Despite all the great scientific and technological advances over 2,500 years, much of the Buddhist and Socratic ideas about virtue and their analysis of humanity and society still hold true in the modern world. The main difference between them is that the Greeks devoted more attention to social and political life and the virtues associated with this while Buddha fundamentally rejected the world and described the method by which the soul could be freed of it. Both Buddha and the Greeks agreed that the life of contemplation and enlightenment was the most worthy, by the Westerners devoted far more thought to existence in the material world—inferior as that might be to the eternal life experienced by the soul. Fundamentally, most people today do exist on the rather low level as consumers of pleasures and avoiders of pain. Indeed, mass consumer society treats this type of mindless hedonism as a virtue and even a necessity to stimulate the economy. Mass media and culture encourage this type of immersion in pleasure and self-indulgence that Buddha and Socrates would have despised as animal-like.
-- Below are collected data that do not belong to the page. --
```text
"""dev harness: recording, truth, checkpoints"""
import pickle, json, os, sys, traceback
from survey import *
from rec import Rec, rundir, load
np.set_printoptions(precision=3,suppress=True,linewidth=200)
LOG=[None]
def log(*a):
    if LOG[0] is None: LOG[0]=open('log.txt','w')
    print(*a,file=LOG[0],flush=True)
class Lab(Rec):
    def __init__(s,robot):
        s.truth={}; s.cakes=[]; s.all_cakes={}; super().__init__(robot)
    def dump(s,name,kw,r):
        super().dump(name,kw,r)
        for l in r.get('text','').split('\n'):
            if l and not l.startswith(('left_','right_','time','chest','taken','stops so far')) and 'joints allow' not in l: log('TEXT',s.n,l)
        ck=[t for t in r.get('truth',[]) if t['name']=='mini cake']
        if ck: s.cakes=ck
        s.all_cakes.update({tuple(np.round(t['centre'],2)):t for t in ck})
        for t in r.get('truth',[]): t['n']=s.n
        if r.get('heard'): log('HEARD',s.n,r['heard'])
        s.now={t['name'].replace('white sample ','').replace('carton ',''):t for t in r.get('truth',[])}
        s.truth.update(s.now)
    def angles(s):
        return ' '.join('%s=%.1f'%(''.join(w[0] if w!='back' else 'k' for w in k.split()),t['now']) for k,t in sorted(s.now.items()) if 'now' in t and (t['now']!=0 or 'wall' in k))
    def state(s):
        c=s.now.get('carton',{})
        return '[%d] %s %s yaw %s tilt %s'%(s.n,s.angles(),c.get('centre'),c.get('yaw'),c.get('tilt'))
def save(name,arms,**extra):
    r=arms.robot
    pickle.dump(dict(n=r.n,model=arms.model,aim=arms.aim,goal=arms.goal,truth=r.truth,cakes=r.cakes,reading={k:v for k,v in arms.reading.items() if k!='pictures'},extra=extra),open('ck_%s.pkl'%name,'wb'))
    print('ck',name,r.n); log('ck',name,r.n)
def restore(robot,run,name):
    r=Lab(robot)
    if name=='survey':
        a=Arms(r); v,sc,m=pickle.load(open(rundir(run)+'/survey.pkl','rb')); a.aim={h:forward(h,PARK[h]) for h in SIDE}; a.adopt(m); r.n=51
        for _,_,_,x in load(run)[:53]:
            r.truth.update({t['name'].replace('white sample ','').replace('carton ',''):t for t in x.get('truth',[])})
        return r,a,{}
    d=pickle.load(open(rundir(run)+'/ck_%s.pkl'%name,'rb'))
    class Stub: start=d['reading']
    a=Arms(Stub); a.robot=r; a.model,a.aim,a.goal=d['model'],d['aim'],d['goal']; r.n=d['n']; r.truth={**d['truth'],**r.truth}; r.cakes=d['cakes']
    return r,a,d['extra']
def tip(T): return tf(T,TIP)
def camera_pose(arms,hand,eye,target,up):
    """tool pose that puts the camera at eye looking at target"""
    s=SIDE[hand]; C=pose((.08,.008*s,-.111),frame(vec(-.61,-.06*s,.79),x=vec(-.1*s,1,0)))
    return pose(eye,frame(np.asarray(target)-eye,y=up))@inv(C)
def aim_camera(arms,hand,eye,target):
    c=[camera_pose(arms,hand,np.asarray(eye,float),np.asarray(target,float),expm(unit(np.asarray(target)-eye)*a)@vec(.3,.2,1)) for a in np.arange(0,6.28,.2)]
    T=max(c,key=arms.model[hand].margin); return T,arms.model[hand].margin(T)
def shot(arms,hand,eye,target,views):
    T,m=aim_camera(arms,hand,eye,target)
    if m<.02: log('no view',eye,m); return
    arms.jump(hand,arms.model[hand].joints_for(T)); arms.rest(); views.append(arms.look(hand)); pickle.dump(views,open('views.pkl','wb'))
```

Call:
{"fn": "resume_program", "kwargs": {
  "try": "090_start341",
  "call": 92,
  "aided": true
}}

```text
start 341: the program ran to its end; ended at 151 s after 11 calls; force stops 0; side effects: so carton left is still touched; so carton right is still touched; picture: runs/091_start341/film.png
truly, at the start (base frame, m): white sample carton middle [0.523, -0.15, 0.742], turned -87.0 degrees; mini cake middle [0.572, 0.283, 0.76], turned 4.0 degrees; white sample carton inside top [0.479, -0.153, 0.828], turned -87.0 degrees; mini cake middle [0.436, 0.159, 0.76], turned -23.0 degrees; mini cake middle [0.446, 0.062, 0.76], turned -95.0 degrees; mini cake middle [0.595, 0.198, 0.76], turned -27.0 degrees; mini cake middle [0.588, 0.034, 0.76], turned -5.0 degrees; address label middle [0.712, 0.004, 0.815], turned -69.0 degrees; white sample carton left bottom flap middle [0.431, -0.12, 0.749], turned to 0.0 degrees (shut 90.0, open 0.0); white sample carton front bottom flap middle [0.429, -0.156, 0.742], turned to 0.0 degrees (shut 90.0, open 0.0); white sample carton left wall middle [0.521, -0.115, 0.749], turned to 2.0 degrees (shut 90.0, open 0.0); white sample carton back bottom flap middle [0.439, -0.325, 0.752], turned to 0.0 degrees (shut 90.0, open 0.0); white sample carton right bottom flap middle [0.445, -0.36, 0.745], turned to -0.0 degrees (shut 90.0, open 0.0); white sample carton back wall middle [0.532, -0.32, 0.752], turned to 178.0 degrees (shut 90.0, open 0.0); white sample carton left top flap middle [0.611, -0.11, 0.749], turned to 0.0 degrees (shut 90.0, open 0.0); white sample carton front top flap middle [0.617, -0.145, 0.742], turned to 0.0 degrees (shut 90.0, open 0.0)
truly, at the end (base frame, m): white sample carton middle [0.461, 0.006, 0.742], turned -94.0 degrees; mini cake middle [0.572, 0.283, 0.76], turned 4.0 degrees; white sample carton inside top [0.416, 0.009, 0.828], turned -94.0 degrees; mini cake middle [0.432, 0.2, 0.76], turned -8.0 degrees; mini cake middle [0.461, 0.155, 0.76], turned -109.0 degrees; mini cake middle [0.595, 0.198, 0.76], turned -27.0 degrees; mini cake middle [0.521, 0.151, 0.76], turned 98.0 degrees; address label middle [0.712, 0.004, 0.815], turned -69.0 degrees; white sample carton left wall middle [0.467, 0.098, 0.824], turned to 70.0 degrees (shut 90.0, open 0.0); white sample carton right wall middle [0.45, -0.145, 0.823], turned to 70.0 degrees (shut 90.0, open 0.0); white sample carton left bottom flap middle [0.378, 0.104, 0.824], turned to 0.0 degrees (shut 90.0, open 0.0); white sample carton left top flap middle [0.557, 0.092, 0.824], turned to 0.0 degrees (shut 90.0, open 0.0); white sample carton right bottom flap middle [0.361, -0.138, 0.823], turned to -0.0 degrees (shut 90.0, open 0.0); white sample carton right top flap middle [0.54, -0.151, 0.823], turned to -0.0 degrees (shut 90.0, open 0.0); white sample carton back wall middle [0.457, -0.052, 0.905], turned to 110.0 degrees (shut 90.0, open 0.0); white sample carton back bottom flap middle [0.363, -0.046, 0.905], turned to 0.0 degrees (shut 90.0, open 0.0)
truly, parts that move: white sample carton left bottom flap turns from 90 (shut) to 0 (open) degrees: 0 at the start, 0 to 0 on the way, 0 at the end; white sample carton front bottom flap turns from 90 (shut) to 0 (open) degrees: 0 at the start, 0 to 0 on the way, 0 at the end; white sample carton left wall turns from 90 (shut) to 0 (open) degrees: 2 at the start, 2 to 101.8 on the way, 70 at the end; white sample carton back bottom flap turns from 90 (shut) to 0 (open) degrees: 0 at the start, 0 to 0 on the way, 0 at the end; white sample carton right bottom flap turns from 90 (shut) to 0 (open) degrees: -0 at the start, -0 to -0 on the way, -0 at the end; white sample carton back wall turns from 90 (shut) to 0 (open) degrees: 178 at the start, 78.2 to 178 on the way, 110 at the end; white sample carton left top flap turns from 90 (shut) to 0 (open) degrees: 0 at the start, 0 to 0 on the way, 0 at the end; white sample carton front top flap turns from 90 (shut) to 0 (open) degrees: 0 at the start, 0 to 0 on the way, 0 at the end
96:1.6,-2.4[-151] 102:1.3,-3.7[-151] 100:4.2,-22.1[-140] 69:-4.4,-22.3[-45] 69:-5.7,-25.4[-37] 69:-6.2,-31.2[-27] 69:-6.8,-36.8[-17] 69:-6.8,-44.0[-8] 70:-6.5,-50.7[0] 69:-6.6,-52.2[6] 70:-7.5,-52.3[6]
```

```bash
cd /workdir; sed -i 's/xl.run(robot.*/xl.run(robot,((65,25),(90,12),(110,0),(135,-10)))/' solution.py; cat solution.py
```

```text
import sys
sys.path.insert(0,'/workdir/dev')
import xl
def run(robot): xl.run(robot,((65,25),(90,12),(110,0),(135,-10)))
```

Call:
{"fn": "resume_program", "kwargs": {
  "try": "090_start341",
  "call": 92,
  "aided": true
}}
Certainly modern society also places very high value on money-making and idealizes the wealthy in ways that they would have found repugnant. They probably would have viewed contemporary American society as a kind of oligarchy rather than a republic or aristocracy, which could only survive if middle class citizens and nobles had a high degree of civil virtue and considered the needs of society over their personal pleasures and desires. Buddha and Socrates would also have found a definite lack of civic virtues in the politicians and leadership class, who definitely do not regard virtue as its own reward and view high office as a means of obtaining power and wealth. By their standards, then, it is neither a very virtuous nor a happy society, and the young are being trained to turn out base rather than noble. Even in religion and spiritual life, all too often those lacking in virtue use this as a path to acquiring wealth and power. Aristotle would probably have had the most respect for those who withdrew from this society to live lives of contemplation and meditating on the divine or spiritual and transcendent matters. Of course, this is not exactly a common type in the present-day culture, and probably was not even in his time.